15:10 Publié dans La Zone Grise | Lien permanent | Commentaires (5)
Commentaires
Après la lecture de cet excellent post, une question me tarode. Oui, très bien mais alors on fait quoi? Qu'est ce qu'il nous reste? S'agiter dans notre bocal dans d'éternelles masturbations intellectuelles sur la pourriture contemporaine et le grand soir qui ne viendra jamais? Je propose modestement un début de réponse: les arts. Il ne reste plus que ça. Il faut que des gens comme nous investissent ce domaine. Le cinéma, la peinture, la musique, la littérature, faisons passer nos idées à travers ces médiums. Soyons suffisamment intelligents pour passer à travers les mailles du filet. Nous avons trop longtemps laisser ça à ceux d'en face. Alors en avant, créeons! Laissons des traces!
Écrit par : michel | 25/11/2007
Nous sommes peut-être condamnés à ça :
"Sort enviable ! Destinée radieuse ! étroitesse idéale de l'espace, enfermement béni ! Lorsqu'on est un cochon doué de raison, engraissant dans un local de deux mètres sur deux où toutes les libertés sont permises, on ne peut que se féliciter de l'existence et ... raisonner." ... "Humble représentant de la race porcine, quel exemple, quelle rigueur ! Quelle abnégation même ! Et quel admirable respect pour une hiérarchie bien sentie. Car être cochon, monsieur, c'est d'abord un devoir!" Quatrième de couv. de "Stratégie pour deux jambons" de Raymond Cousse (1942-1991).
Votre texte, bien senti, reflet exact des temps que nous vivons, ne pouvait que m'y faire penser. Bien à vous.
Écrit par : Novalis | 27/11/2007
@ Michel : Elle est plus fruitée, votre vie ? Sinon pour être moins sérieux : de l'art pourquoi pas. Mais PITIE pas d'art militant ! Difficile de faire plus abominable et indigeste qu'un poète qui pense plus au slogan qu'à la beauté du message. Et malheureusement, pour ça, il faut du talent, du génie même. C'est ce qui fait qu'un Great Dictator de Chaplin fait hurler de rire alors que n'importe quoi d'Elie Wiesel ne fait que faciliter le transit intestinal. Vous avez beaucoup croisé de talent ou de génie, chez nous autres pauvres épidermiques ? Pas moi. C'est peut-être parce que je suis Vaudois. C'est un canton qui cultive la médiocrité et la tiédeur comme d'autres entretiennent des bonzaïs. Mais ce que j'ai vu en ex-France n'était guère plus réjouissant. A part de Beketsccshcsh, qui était fou et avait une généalogie cataclysmique, mais quel panache malgré tout. Breffle. Merci pour la visite.
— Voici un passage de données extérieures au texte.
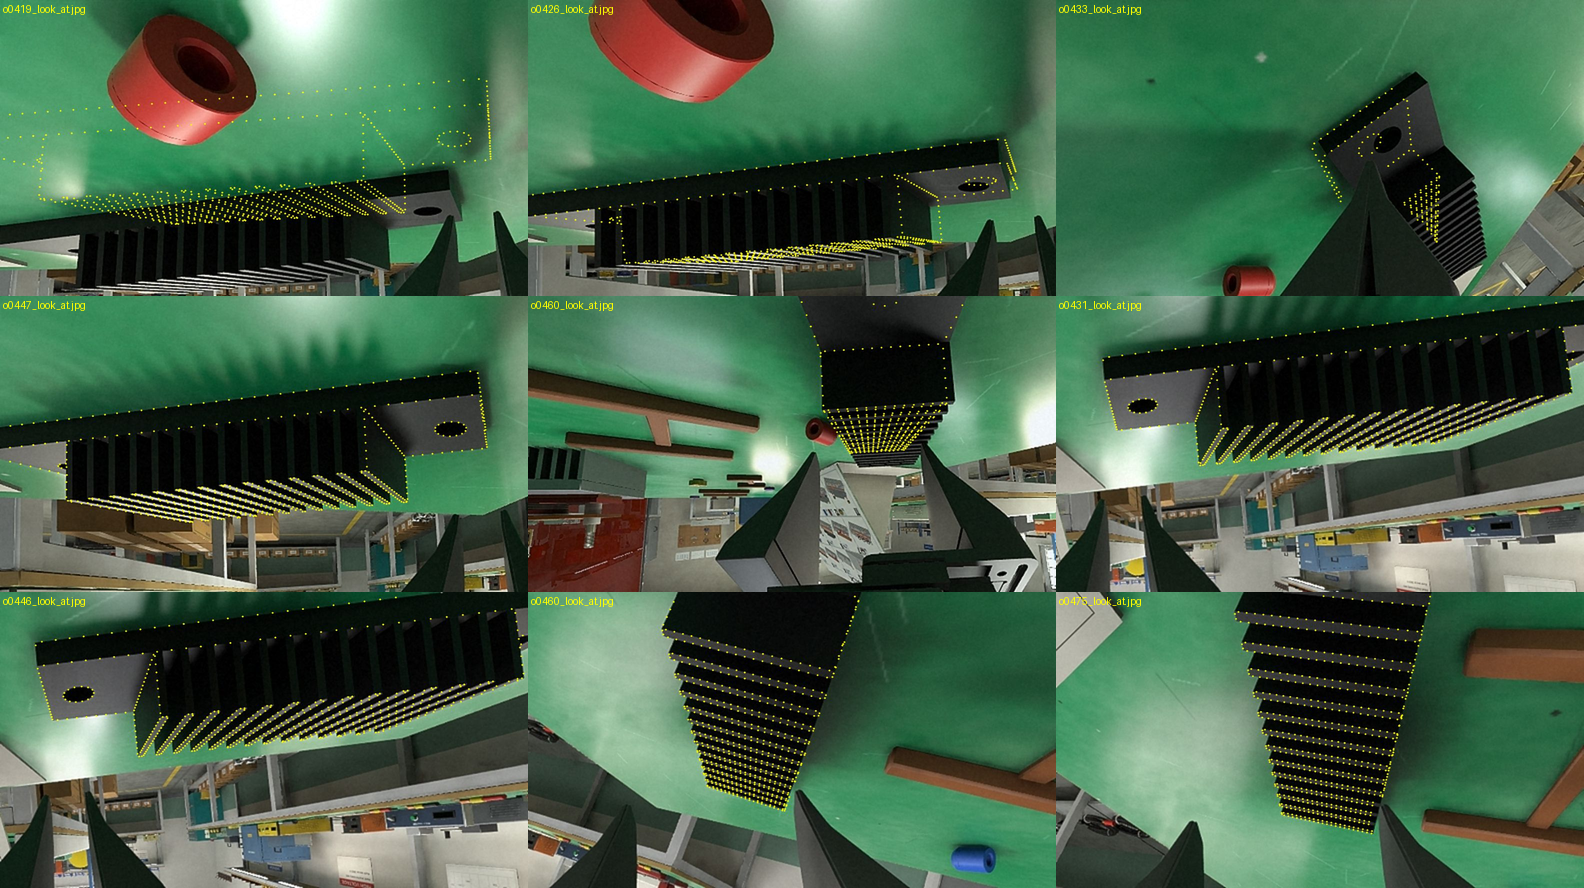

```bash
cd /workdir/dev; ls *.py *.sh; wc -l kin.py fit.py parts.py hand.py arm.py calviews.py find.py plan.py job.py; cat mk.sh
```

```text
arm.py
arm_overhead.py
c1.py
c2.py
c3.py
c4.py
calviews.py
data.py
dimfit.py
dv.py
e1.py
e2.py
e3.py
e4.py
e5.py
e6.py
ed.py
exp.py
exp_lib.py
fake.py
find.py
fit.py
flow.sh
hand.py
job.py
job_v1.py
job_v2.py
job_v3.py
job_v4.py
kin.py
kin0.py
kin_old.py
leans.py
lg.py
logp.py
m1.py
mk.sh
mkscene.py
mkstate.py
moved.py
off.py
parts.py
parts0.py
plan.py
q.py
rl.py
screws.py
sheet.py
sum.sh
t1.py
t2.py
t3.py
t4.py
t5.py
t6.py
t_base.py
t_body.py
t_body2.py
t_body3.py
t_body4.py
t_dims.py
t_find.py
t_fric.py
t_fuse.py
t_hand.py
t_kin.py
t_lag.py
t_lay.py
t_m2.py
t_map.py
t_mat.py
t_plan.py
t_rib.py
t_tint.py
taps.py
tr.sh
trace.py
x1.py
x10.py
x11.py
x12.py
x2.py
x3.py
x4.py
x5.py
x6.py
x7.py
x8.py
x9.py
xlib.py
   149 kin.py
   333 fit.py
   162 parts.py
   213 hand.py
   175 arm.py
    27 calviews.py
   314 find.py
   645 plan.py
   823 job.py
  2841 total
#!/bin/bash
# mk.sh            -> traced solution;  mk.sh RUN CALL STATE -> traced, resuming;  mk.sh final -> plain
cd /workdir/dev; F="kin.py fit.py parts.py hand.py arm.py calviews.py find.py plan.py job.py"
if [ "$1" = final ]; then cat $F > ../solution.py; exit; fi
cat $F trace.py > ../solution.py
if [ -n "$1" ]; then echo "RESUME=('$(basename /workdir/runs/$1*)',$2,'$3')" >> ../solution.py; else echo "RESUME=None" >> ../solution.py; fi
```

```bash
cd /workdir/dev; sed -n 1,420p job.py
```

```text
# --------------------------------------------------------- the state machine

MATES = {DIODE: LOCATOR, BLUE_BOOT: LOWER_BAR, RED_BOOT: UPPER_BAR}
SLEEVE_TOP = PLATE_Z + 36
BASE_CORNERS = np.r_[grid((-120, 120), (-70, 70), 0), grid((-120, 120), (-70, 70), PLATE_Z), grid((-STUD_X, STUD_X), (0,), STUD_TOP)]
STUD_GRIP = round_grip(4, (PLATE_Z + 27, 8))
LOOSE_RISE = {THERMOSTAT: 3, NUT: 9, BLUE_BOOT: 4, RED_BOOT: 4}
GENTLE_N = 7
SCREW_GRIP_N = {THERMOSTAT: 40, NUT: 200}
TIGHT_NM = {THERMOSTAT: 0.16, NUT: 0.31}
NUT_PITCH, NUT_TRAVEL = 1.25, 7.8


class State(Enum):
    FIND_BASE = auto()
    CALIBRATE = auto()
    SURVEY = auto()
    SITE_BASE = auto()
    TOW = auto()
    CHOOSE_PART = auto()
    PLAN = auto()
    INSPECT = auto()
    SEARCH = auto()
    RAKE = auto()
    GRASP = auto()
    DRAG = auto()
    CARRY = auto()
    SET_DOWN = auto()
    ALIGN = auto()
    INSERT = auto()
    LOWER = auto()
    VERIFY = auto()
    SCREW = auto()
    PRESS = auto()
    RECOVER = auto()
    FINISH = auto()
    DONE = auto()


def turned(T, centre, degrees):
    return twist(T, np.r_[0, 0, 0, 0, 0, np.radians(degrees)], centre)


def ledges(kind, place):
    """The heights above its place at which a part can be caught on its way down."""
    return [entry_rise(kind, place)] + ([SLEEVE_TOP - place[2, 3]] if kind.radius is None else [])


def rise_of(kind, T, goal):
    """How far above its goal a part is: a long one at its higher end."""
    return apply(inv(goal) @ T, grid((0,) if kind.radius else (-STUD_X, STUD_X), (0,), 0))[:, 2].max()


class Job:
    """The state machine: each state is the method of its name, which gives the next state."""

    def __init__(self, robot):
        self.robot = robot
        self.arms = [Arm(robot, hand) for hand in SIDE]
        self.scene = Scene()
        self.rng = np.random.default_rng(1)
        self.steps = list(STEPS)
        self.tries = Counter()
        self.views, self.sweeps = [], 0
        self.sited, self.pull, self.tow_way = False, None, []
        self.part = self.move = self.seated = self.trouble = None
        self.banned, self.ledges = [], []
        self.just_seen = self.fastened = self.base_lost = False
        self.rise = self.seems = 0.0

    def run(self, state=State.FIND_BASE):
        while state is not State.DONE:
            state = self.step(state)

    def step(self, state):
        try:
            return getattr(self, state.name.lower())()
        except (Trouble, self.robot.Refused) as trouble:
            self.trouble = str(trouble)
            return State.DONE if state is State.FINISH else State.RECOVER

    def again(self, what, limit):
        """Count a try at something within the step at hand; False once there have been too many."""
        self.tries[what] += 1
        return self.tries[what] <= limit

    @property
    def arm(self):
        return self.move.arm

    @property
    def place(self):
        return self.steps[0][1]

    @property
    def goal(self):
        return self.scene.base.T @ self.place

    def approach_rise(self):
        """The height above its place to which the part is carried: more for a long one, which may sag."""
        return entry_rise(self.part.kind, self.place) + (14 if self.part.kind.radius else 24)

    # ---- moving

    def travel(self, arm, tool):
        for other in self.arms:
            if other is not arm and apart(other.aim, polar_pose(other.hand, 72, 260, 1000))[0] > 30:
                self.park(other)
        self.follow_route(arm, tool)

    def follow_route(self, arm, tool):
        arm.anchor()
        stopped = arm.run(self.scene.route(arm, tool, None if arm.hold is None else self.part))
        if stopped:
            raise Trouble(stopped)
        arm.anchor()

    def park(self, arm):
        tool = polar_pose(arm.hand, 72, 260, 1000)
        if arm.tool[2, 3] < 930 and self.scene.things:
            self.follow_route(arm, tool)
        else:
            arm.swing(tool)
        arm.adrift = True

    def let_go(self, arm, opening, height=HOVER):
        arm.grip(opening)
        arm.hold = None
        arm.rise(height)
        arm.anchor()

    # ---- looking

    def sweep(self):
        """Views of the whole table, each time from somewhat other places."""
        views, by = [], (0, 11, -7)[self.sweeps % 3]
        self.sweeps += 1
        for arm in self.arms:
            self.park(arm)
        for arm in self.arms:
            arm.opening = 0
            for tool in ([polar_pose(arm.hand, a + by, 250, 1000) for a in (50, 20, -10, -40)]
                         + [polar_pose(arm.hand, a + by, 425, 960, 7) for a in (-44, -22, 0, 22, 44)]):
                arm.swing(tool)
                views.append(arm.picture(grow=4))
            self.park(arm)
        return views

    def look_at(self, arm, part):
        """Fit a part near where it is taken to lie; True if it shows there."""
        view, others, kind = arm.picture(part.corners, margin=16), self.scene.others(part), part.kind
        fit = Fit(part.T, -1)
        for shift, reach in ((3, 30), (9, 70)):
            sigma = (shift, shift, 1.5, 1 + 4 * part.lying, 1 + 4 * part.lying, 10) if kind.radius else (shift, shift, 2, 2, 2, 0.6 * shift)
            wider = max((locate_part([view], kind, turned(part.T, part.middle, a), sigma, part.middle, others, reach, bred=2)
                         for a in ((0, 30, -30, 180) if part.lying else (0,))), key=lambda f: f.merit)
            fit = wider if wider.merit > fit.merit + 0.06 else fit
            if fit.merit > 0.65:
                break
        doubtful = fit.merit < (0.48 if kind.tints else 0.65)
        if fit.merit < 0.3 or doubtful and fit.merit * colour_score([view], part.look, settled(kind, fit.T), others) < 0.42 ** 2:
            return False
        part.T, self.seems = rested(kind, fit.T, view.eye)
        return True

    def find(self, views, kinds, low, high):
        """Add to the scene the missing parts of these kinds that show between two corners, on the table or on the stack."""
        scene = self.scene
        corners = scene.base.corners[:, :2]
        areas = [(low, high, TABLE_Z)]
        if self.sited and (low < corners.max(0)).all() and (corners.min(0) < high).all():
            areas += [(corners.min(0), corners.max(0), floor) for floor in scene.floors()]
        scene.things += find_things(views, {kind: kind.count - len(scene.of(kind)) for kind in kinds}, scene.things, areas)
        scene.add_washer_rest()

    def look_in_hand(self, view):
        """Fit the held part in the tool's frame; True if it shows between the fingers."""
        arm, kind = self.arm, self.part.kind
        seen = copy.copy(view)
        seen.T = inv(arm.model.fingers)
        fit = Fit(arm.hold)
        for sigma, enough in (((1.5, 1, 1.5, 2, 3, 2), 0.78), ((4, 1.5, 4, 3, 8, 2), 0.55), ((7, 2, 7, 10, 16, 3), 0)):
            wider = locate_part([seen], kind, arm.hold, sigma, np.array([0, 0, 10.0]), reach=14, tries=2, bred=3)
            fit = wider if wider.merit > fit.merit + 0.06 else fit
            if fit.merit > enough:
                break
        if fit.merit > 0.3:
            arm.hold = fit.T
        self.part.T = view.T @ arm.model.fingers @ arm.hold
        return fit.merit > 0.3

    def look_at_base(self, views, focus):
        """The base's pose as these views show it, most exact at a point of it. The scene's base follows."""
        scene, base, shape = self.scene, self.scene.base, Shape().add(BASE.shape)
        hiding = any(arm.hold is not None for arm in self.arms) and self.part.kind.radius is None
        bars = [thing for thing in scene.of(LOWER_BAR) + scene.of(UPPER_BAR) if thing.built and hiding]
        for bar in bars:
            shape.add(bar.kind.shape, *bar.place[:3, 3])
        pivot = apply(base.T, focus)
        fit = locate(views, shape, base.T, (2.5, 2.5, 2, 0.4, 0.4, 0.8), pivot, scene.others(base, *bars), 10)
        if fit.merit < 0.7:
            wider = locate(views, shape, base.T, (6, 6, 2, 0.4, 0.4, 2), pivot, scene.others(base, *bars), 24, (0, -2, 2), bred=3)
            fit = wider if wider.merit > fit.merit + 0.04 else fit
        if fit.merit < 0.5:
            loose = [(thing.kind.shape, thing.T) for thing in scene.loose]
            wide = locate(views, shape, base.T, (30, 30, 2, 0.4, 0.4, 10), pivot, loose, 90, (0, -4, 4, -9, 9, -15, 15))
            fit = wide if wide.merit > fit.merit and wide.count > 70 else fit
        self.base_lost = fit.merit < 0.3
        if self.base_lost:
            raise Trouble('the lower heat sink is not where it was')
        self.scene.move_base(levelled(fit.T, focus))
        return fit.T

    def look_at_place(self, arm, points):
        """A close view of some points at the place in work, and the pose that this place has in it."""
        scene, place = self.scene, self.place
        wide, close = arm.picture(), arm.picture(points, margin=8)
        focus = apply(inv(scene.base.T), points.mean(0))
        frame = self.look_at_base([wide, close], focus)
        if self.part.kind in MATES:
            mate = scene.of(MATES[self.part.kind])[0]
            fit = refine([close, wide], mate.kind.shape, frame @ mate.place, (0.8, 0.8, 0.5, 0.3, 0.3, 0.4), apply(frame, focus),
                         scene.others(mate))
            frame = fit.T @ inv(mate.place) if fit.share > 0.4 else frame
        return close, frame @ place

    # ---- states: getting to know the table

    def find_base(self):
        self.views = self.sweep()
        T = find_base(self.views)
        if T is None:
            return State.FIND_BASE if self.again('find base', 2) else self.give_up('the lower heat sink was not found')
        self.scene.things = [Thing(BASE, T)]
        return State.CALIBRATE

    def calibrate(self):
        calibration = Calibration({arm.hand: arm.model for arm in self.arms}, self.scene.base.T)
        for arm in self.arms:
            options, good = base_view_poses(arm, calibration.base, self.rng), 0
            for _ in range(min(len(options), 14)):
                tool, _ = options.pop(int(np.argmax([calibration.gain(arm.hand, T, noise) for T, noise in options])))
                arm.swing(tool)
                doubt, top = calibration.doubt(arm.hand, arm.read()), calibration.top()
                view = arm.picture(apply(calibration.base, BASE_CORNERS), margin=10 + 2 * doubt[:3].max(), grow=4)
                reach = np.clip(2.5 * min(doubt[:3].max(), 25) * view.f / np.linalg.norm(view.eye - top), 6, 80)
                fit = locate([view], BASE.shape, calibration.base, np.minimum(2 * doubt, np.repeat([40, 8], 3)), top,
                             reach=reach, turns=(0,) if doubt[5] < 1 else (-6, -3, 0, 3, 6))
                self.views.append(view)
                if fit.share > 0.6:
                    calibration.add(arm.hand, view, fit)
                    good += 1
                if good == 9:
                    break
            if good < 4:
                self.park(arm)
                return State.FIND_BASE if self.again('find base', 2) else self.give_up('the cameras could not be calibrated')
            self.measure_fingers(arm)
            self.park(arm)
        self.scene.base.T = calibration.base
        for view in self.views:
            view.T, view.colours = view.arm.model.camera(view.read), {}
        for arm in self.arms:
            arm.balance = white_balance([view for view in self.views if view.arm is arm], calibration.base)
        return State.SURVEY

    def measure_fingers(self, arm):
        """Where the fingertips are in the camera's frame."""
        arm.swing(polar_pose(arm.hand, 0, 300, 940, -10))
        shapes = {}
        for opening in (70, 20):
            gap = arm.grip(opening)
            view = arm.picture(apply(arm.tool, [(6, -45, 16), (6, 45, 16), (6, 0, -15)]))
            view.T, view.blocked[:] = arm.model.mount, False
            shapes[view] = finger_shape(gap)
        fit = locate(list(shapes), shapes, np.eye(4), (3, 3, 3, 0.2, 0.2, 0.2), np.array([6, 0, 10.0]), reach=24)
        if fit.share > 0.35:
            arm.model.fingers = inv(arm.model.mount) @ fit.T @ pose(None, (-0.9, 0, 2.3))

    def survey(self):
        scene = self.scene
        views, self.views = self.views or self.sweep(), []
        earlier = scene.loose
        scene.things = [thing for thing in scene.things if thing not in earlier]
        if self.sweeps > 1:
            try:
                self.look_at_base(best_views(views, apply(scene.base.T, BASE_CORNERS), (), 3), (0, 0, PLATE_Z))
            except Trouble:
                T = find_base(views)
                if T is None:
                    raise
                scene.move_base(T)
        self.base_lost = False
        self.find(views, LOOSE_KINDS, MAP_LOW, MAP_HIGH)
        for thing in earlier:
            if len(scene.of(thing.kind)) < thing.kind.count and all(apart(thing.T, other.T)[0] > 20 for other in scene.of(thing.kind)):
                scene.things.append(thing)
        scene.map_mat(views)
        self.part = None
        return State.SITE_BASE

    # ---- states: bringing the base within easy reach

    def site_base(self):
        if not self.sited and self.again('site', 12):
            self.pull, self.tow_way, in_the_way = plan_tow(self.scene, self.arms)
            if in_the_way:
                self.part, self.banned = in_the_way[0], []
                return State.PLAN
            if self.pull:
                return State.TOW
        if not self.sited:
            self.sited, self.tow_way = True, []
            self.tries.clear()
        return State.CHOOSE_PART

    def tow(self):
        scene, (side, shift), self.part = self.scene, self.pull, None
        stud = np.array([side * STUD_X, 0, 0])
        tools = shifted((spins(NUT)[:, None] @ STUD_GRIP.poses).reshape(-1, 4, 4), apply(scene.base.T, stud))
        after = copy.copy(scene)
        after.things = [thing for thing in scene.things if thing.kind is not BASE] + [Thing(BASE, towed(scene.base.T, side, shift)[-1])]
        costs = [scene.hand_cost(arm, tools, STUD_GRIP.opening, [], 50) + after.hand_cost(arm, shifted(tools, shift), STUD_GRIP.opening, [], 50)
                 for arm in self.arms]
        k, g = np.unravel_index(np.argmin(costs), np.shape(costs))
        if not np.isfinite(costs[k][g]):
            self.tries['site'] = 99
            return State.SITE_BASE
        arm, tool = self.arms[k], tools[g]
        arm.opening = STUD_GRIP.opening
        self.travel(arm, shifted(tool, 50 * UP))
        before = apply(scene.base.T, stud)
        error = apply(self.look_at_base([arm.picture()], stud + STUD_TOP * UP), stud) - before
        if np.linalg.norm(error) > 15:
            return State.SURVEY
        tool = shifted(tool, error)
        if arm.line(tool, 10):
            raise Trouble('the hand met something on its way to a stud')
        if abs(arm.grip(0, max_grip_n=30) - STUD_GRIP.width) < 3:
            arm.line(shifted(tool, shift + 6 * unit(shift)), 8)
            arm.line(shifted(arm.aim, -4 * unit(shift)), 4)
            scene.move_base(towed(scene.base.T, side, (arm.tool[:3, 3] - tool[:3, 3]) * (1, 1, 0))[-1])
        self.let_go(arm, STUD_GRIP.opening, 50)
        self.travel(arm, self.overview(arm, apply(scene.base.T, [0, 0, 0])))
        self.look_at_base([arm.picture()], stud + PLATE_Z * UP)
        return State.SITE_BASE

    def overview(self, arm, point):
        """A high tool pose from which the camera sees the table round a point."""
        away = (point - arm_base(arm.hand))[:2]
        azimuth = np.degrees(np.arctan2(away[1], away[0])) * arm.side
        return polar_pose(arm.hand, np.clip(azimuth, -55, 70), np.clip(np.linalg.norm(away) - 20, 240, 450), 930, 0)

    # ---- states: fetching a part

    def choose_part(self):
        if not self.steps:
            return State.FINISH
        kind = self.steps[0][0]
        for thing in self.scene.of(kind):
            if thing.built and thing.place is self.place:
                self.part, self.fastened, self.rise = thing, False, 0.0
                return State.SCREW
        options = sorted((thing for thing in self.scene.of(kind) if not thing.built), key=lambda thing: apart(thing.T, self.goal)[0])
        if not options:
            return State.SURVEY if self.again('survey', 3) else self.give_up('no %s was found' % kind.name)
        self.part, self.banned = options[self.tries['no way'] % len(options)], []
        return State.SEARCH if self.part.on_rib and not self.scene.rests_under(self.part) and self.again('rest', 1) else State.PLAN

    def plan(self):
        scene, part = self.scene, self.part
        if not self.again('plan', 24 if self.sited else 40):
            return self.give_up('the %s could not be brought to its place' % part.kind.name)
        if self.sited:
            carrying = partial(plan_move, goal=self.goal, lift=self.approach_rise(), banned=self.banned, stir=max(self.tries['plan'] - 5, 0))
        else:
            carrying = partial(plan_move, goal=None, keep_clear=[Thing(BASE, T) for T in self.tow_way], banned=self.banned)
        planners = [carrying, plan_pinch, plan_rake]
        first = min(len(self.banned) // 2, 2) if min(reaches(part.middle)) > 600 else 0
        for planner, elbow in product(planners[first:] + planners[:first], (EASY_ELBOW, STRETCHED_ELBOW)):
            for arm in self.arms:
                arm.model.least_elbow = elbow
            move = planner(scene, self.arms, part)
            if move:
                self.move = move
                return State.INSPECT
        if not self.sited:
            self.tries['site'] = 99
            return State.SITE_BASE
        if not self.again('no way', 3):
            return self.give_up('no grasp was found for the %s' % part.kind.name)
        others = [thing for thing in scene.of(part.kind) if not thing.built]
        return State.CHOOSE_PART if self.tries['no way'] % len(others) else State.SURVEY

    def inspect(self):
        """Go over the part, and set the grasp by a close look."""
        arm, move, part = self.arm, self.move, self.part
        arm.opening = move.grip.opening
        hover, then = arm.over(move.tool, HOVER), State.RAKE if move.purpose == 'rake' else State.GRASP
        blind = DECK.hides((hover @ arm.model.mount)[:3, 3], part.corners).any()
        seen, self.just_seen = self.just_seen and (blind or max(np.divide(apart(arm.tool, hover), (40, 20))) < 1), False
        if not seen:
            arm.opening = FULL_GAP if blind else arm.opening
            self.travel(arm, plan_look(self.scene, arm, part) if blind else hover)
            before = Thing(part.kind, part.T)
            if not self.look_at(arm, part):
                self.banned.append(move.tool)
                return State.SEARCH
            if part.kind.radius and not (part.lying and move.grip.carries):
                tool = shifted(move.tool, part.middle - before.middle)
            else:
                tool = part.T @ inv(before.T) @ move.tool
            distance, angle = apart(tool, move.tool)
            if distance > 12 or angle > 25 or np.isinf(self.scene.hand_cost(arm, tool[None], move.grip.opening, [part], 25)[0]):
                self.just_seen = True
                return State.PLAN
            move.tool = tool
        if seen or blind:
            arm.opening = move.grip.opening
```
@ Novalis : Ja - mais entendu parler de ce bestiau-là. Une omission à réparer au plus tôt. On trouve de tout dans les bibliothèques universitaire, il devrait donc y figurer. Merci pour le tuyau.
Écrit par : Stag Nation | 27/11/2007
J'ai quelques doutes avec la bibliothèque universitaire. Peut-être est-il encore disponible chez Librio. Le titre exact de ce roman hilarant étant : Stratégie pour deux jambons Roman cochon n° 137. Je sais peu de choses sur cet écrivain au parcours de météore dont la fin fut sans doute tragique. Romancier il fut aussi dramaturge, pamphlétaire et acteur.
Bonne lecture à vous. Je vous lis toujours avec jubilation ...
Écrit par : Novalis | 27/11/2007
OUi la fin de Cousse fut tragique : il s'est flingué (mais après tout,est-ce VRAIMENT tragique?)
De lui aussi lire "vive le quebec libre" recueil de pamphlets.
Ya aussi son roman (pas lu) "La bâton de la maréchale"
Tricotez du neurone... frénétiques de la syllabe; entrez dans la danse. L'ultime tarentelle,à guinche faucheuse organisée.